Get that Hoochooboo some flesh! Cannibal Cuisine really delivers on its promised name. You are an inhabitant of Cannibal Island and there has been peace between you and the (what I called “lava monsters”) Hoochooboo for centuries. Now, for some reason, they have decided they want more. More what? More human flesh. Let’s call a spade a spade. You knew what you were getting into when you saw the title.


So, this flesh the monsters crave doesn’t come from sacrificing your own people. No, you must beat and kill the tourists in order to get meat. My question: who would tour Cannibal Island? It says cannibal in its title! I say those tourists had it coming. Don’t misunderstand though, the tourists fight back, and in single-player mode it is very difficult to kill and pick up the meat. You are constantly trying to kill these people. There are at least three other tourists kicking, punching, and straight up trying to kill you back. I died many a time, as it was way too difficult to handle on my own. With co-op, you have more than one cannibal killing the tourists, so it then becomes super easy. There’s no middle ground. It’s either too hard, or too easy.


Co-op mode was the hardest part of this game. Single-player mode was a breeze compared to trying to get into co-op mode. It took two and a half hours to figure out how to connect to co-op and we’re not talking about once-a-week players here; all four of us are big gamers and use co-op on other games. Even after all that time, we were still only able to get two out of four players into a game. One of the players who tested the game with me had the game repeatedly crash each and every time he tried to get into co-op. It seemed to be a huge problem.


Let’s talk about another aspect of the game: crossing rivers multiple times to get to the tourists requires something to walk on. Sounds simple, right? Yeah, it’s not simple. There are barrels upon barrels for crossing, but they are terrible. If you want to play a game where you keep falling into the river because the barrels are terrible, this is the game of your dreams. There are just too many problems with the barrels. Half the time I was able to walk across the water, making the barrels obsolete, the other times where I actually used the barrels were nothing special. Why not have one barrel per player in the game? Playing on your own? One barrel to cross the river. Playing co-op with a total of four people? Four barrels for you. It just makes more sense.
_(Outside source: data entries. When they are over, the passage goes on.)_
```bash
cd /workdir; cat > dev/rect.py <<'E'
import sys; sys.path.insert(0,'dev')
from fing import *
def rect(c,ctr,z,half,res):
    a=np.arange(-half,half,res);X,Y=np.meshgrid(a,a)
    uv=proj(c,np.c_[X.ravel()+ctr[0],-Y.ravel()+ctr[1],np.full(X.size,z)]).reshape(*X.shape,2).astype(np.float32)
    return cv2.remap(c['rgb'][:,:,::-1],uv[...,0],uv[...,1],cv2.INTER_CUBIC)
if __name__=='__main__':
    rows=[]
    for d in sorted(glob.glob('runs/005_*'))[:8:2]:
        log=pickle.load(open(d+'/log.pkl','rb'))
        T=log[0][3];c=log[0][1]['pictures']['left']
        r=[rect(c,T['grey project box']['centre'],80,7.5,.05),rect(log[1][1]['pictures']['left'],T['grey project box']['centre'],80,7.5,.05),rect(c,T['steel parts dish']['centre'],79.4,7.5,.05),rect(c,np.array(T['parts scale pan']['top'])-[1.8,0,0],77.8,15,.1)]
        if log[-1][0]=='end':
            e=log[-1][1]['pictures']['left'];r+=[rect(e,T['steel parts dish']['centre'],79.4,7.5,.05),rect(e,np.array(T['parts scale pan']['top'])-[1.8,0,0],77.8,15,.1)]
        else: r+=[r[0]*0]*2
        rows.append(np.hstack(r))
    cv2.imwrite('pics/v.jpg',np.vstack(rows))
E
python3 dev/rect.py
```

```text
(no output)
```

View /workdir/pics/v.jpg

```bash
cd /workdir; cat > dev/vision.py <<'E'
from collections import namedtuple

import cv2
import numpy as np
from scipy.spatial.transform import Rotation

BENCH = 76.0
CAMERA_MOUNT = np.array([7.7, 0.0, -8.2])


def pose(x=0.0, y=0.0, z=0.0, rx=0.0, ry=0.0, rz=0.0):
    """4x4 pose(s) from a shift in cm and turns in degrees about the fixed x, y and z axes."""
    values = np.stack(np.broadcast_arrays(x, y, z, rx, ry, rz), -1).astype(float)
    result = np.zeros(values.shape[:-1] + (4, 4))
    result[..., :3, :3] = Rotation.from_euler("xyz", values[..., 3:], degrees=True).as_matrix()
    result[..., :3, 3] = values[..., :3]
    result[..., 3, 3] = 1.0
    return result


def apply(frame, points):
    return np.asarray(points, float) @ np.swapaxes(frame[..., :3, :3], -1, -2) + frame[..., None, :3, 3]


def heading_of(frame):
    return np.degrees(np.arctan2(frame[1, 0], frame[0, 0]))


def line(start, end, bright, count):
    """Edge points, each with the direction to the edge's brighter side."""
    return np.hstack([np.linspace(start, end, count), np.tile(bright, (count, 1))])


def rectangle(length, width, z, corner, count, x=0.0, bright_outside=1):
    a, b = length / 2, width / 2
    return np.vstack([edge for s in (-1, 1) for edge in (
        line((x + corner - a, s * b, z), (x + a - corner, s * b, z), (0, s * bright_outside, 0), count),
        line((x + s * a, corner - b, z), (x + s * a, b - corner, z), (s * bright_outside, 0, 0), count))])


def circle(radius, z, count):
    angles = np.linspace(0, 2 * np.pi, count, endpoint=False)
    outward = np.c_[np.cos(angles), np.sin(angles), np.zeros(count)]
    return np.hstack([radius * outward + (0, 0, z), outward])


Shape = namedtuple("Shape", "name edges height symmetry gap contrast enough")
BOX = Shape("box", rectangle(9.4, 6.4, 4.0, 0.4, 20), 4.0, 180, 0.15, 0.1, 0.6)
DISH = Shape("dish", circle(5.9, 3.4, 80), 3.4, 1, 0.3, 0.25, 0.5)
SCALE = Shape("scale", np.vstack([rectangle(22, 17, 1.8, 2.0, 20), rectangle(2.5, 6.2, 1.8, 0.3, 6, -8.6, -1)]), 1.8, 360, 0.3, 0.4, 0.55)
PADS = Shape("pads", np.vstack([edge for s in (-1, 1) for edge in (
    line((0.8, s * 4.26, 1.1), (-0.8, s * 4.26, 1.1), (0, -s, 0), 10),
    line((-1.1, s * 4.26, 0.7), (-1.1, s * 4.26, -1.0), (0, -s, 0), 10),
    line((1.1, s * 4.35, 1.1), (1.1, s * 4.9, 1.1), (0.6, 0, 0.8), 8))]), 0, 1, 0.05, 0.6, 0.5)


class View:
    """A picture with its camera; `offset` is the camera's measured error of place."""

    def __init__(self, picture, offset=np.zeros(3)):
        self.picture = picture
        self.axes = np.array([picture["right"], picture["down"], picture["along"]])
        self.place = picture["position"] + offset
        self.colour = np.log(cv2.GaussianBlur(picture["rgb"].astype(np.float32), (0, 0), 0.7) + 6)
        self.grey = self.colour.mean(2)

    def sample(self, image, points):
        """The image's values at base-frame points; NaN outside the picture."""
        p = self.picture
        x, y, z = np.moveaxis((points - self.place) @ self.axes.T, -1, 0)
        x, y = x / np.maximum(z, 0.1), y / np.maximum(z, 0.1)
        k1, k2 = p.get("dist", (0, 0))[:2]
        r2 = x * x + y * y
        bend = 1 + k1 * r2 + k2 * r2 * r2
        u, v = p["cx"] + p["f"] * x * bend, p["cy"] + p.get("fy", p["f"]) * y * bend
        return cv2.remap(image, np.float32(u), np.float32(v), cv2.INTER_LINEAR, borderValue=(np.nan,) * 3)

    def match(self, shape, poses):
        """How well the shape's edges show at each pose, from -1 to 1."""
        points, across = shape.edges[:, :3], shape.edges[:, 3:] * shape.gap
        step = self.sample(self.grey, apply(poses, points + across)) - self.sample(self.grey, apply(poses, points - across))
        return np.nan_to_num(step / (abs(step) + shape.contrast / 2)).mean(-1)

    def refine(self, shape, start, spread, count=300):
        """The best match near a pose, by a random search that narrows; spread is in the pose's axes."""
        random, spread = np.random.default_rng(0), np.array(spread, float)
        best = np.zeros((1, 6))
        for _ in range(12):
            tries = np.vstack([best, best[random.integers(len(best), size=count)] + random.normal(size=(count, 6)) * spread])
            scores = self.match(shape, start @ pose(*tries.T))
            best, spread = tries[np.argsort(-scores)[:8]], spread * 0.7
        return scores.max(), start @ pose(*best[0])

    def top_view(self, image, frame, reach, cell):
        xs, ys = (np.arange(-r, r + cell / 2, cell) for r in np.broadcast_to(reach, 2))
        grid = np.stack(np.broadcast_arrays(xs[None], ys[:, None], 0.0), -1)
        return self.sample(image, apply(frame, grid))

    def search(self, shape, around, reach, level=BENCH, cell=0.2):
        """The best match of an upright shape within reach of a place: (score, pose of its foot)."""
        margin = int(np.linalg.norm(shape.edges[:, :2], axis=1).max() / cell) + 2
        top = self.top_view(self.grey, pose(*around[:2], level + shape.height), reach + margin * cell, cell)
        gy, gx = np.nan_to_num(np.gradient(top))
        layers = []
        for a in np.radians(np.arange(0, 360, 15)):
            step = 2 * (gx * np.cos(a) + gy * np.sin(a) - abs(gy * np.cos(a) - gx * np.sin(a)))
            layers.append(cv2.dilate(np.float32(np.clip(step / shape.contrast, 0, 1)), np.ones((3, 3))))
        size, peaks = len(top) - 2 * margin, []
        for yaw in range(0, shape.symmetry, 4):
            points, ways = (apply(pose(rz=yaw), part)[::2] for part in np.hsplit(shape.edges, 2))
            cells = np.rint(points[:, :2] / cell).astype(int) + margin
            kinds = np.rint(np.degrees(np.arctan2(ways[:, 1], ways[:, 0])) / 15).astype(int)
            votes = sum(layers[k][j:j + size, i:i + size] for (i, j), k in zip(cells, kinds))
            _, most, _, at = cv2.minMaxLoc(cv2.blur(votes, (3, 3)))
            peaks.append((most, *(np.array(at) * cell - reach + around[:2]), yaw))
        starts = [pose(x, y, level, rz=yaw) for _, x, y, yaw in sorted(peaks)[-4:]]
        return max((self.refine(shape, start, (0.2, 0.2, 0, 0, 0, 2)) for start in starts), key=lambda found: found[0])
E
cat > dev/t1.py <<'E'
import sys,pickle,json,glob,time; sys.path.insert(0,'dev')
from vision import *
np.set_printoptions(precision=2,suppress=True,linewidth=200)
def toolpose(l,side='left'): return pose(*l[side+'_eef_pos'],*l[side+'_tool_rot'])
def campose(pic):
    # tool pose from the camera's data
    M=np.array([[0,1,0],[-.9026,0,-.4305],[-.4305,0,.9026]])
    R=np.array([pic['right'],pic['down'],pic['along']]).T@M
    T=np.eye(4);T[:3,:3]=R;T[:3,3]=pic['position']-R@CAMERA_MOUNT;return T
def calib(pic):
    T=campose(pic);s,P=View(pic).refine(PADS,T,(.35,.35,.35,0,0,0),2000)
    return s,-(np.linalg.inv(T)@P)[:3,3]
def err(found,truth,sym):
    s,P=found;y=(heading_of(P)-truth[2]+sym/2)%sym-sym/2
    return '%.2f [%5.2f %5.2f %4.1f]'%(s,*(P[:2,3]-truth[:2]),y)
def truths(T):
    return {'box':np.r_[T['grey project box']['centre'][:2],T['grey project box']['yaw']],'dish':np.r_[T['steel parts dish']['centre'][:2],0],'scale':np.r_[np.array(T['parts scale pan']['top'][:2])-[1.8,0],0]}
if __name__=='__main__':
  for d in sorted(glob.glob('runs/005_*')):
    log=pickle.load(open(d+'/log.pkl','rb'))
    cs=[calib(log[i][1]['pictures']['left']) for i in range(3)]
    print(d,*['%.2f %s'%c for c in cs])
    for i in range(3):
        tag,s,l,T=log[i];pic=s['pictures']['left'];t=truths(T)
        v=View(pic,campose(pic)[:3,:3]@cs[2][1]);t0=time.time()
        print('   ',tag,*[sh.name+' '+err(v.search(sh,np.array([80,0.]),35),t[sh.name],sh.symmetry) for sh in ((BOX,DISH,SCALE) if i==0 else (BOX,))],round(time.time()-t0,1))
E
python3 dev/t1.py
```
So, this game could really be something. There is a lot of bone structure, but the physics feel wrong. Walking on water, getting your ass handed to you on single-player mode, and being way too easy on co-op. Let’s talk about the bones: new twist to the standard delivery type of game, original characters, great graphics, fantastic music and FX... it adds up to a winner, yet falls short when it’s about to cross the finish line. Add the meat! Give me a chance when I’m playing alone. Make me fall into water if I try to walk over it. Take some barrels out! It’s so close, but a little too skinny.


Whether you’re a sometimes gamer, hardcore gamer, cell phone gamer, or even a platform gamer, you’ve played a game similar to this. It’s mission driven, get A from place 1 and deliver to B at place 2, with levels increasing what you need to do and adding additional factors. Close your eyes for a second and think about it. Yeah, you probably thought of one of the big guys in this genre and I don’t blame you. They’ve been around for a good time. This title is different in its own ways, though. I’ve never been a cannibal before, or had to slice and dice tourists either. Both those things (along with the Hoochooboo) make this more of an original idea in the genre.


The Verdict: Fair

I’m middle of the road here. Cannibal Cuisine is an original take on the genre, which right off the bat makes me give it super props, but it plays either very difficult or very simple. There has to be a middle ground somewhere in there, right? If you're into these delivery genre games, go for it. It’s cartoony and you get to kill people — who doesn’t want to do that?! (I might have anger issues). If you’re a hardcore gamer, move along pal. This one isn’t for you. If you’re not hardcore and also not usually into this genre, well, flip a coin. Heads you buy and play, tails you buy and forget to play. Just kidding.